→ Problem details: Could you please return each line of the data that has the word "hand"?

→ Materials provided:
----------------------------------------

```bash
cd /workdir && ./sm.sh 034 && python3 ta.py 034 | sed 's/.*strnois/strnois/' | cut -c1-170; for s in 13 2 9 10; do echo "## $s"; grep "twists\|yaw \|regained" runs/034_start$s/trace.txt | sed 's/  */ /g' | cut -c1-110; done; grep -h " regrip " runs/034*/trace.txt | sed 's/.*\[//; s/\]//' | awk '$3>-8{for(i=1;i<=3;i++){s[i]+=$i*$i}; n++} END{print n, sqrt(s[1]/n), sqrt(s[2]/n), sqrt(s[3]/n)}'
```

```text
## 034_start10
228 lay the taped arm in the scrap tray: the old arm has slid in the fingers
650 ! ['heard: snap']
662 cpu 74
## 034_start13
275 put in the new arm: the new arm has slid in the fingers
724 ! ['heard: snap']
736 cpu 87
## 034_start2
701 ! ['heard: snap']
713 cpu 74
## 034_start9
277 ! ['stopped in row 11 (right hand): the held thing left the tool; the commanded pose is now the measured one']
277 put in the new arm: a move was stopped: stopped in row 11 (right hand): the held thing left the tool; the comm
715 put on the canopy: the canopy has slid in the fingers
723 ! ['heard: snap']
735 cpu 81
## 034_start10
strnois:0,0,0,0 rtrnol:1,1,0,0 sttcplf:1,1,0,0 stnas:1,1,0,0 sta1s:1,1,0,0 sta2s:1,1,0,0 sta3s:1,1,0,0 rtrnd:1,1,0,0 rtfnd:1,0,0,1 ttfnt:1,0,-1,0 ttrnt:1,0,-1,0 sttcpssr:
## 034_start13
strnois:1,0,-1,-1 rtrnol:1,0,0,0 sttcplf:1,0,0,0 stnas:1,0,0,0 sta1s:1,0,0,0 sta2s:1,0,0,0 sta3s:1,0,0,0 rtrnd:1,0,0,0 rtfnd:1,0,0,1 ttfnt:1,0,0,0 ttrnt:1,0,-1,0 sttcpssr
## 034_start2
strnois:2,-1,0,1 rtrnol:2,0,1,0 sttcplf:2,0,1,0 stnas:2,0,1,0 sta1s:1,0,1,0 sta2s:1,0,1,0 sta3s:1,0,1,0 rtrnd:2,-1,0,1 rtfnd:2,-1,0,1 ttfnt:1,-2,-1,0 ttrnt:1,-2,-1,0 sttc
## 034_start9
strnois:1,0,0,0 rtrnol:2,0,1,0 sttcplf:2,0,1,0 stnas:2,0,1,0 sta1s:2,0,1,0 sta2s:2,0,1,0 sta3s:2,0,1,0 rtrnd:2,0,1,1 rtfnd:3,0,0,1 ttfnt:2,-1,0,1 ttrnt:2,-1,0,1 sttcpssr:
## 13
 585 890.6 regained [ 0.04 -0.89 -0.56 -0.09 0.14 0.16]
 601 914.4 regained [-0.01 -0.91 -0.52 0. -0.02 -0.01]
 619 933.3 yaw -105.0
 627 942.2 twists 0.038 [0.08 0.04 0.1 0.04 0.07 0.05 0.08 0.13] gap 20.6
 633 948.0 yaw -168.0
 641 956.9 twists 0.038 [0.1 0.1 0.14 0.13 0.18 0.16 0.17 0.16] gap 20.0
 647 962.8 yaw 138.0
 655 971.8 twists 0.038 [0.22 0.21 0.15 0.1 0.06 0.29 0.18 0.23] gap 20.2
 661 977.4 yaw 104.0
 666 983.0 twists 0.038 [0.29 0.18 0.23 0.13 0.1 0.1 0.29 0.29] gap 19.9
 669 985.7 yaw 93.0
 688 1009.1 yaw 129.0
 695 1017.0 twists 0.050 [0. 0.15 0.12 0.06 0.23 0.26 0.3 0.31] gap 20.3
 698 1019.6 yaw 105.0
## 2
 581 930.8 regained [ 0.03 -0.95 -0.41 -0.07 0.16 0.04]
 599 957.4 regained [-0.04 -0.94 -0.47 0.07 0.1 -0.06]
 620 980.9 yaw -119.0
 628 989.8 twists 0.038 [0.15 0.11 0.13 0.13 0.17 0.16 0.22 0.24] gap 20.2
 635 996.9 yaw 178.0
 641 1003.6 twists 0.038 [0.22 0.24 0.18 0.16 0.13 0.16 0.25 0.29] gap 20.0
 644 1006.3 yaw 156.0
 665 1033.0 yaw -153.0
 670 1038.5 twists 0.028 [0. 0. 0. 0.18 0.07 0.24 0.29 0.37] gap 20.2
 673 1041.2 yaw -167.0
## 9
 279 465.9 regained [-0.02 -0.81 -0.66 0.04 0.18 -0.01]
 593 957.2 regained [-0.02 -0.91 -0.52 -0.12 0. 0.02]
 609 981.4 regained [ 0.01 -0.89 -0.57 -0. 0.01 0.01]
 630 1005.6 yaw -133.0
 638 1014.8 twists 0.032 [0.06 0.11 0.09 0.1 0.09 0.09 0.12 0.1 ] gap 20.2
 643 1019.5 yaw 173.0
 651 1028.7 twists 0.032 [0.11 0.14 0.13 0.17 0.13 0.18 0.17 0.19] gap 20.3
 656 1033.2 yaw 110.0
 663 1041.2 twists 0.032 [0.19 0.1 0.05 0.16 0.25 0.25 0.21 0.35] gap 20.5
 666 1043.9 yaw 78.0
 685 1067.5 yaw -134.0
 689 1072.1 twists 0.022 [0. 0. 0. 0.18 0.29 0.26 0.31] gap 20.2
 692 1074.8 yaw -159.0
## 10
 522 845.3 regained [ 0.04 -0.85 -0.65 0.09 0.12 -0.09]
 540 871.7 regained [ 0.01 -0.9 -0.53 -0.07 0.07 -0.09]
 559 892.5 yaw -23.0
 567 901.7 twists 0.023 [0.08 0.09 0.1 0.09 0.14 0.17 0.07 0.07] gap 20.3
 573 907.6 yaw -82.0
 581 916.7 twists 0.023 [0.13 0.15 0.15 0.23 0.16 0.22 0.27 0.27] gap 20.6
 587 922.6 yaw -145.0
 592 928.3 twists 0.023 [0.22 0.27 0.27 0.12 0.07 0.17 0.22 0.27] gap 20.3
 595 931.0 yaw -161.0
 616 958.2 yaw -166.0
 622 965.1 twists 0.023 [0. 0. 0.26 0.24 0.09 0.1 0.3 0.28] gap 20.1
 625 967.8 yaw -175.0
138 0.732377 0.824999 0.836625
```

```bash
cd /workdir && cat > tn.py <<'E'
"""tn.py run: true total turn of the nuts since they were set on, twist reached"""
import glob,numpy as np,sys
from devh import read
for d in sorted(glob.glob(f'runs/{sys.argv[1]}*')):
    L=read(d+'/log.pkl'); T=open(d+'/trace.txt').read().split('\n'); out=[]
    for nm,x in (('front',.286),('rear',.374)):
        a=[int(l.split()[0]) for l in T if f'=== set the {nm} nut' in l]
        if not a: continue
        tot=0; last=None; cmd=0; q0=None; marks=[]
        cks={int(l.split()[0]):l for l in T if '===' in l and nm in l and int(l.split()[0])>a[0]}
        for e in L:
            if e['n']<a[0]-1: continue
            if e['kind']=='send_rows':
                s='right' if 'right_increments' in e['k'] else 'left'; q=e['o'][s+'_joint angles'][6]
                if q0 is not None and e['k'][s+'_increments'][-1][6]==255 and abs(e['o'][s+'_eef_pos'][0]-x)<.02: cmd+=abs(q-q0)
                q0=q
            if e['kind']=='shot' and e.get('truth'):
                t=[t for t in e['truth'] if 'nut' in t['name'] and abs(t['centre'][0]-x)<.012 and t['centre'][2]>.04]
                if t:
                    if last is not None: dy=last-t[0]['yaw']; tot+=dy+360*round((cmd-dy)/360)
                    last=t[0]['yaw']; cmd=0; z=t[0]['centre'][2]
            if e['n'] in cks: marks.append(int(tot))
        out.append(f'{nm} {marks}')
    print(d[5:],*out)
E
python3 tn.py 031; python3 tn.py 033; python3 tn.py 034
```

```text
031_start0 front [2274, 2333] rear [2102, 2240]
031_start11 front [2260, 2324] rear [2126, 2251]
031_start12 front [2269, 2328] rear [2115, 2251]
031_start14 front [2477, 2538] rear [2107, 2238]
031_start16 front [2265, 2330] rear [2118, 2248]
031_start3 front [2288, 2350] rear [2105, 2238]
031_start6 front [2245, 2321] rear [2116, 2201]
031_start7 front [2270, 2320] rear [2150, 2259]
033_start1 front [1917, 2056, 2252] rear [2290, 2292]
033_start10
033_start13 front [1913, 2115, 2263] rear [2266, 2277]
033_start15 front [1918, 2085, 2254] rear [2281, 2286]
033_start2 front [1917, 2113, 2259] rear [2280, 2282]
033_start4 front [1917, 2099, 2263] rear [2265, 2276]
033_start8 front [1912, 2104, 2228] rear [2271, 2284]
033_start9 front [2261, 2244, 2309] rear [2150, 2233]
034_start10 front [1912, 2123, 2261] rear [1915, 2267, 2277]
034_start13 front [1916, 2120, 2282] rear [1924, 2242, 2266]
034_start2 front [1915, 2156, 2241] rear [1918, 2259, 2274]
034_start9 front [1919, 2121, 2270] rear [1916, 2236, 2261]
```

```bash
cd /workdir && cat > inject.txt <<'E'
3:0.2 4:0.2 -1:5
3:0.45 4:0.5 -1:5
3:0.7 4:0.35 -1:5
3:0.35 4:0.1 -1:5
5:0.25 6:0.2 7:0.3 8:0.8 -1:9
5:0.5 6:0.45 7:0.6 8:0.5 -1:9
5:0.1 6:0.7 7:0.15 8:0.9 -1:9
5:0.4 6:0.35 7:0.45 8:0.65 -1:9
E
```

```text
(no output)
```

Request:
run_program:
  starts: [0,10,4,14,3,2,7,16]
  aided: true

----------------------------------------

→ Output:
277 ! ['stopped in row 11 (right hand): the held thing left the tool; the commanded pose is now the measured one']
277 put in the new arm: a move was stopped: stopped in row 11 (right hand): the held thing left the tool; the comm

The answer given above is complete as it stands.